Лицо Пуаро просветлело.
— Да, вы это говорили. И что же заставило вас изменить свои планы?
— Черт возьми, Пуаро, — сердито буркнул я. — Я не собираюсь оставлять вас один на один с этой ужасной компанией — «Бандой Четырех».
Пуаро посмотрел на меня с нежностью.
— Я так и думал. Вы преданный друг, Гастингс. Вы задержались, чтобы помочь мне. Большое спасибо, но ваша жена Синдерелла,[30] ваша маленькая Золушка, как вы ее называете, что скажет она?
— Я об этом как-то не думал, но считаю, что она меня поймет. И скажет, что я поступил правильно, не оставив друга в беде.
— Да, я знаю, она тоже очень преданный друг. Но это дело может затянуться надолго, ведь так?
Обескураженный, я кивнул.
— Уже прошло полгода, — заметил я, — а мы все топчемся на месте. Знаете, Пуаро, меня не покидает мысль, что мы должны… ну, словом, что-то предпринять.
— Вы всегда спешите, Гастингс. И что же вы конкретно предлагаете?
Это было похоже на вызов, но отступать я был не намерен.

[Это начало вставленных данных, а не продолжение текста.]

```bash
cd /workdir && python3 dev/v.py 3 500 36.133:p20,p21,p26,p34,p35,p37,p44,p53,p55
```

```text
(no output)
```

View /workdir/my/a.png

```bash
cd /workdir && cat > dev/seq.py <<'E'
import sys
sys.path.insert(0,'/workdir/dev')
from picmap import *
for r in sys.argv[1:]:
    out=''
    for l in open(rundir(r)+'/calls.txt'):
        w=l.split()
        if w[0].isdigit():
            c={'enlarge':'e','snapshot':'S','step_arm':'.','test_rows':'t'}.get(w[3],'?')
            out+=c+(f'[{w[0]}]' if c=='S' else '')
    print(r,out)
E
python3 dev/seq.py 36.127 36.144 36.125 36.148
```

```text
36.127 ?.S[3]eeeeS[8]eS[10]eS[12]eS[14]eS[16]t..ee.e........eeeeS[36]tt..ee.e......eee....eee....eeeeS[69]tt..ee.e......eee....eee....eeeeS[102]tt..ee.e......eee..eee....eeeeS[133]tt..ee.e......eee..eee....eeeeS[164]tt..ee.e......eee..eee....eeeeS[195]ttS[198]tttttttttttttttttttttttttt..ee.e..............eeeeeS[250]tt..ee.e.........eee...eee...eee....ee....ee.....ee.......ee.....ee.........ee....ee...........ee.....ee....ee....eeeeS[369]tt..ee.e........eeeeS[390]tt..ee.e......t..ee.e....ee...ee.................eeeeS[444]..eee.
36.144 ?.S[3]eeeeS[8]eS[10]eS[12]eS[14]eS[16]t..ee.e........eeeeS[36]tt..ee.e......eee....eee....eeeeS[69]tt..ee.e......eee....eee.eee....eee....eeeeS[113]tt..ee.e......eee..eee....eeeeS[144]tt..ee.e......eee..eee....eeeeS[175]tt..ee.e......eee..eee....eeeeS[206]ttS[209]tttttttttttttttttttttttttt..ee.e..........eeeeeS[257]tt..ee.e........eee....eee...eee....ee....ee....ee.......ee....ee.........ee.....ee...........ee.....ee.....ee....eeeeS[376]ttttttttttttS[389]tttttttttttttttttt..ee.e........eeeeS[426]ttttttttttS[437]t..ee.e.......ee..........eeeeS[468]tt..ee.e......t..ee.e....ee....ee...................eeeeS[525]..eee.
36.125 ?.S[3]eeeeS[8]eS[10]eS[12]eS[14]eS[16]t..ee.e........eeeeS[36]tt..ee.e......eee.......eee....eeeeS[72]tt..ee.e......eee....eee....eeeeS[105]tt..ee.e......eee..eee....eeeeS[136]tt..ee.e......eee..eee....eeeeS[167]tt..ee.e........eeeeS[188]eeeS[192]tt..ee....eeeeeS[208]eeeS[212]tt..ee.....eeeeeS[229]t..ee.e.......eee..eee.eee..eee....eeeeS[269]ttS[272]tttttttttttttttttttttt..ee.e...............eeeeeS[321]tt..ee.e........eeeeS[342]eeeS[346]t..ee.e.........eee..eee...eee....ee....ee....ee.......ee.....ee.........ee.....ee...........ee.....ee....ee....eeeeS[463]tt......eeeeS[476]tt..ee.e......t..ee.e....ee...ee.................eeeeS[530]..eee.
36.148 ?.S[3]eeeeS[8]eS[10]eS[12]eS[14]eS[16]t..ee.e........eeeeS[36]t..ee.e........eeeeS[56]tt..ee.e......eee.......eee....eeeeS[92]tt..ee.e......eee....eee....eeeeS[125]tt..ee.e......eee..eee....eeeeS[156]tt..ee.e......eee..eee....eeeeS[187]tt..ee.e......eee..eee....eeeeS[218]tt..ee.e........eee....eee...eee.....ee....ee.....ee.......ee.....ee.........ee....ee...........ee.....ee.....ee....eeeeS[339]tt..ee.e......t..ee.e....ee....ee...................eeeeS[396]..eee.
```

— Пора нам перейти в наступление, — заявил я, — что мы все это время делали? Отступали. И чего мы в результате достигли?..
— Большего, чем вам кажется, мой друг. Прежде всего, мы установили личности Номера Два и Номера Три и более или менее изучили способы и методы, какими действует Номер Четыре.
Я немного воспрял духом. Если Пуаро так считает, значит, еще не все потеряно.
— Да, да, Гастингс. Мы проделали огромную работу. Вы правы только в том, что у нас нет доказательств, чтобы предъявить обвинение Райленду или мадам Оливье, а без доказательств — кто же нам поверит? Вы помните, как однажды я думал, что загнал Райленда в угол? Но ему удалось выскользнуть, и в этом ему помог Номер Четыре. И тем не менее мое особое мнение о деятельности Большой Четверки знают кое-какие влиятельные люди… даже в правительстве. Лорд Олдингтон, которому я однажды помог вернуть похищенные чертежи новейших подводных лодок, осведомлен о всех преступлениях Большой Четверки. И он, в отличие от других, всецело мне верит. Райленд, мадам Оливье и Лин Чан-йен пока гуляют на свободе, но каждый их шаг теперь контролируется.
30
Синдерелла (Золушка) — героиня народной сказки, наиболее известной в версии французского писателя, поэта и критика Шарля Перро (1628–1703).